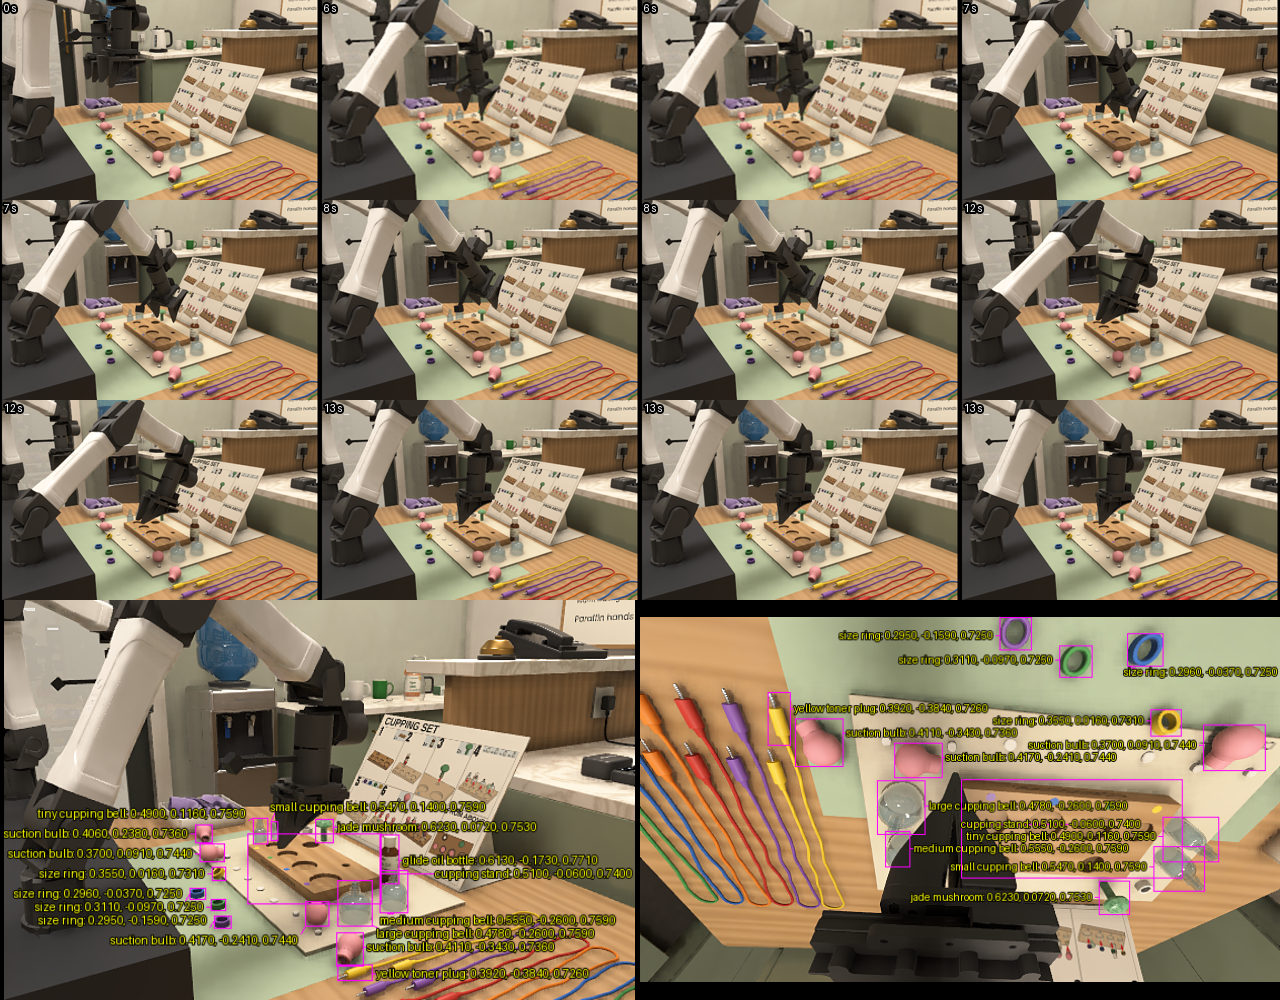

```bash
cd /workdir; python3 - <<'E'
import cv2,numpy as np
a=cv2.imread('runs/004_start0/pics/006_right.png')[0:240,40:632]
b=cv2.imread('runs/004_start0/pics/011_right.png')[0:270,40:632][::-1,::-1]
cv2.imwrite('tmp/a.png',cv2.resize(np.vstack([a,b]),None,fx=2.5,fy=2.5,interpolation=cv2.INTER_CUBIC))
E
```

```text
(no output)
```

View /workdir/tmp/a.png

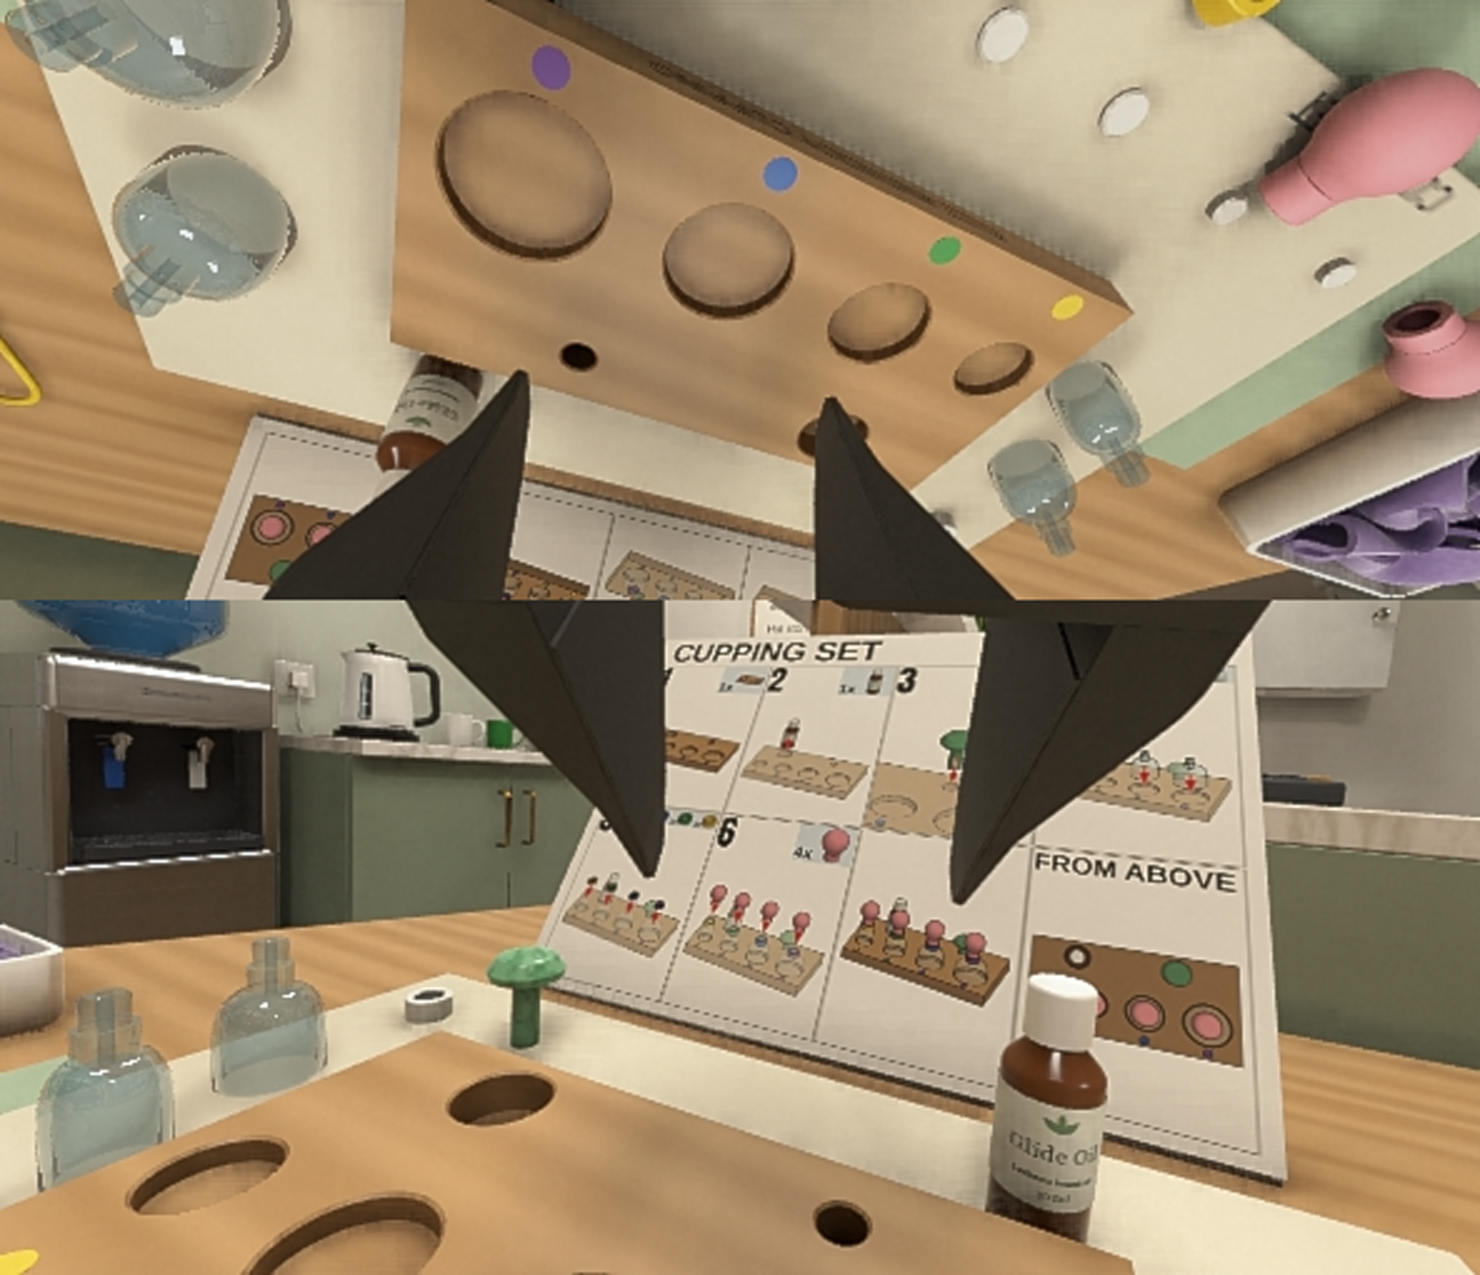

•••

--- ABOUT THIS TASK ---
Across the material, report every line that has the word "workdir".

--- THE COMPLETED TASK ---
cd /workdir; python3 - <<'E'
View /workdir/tmp/a.png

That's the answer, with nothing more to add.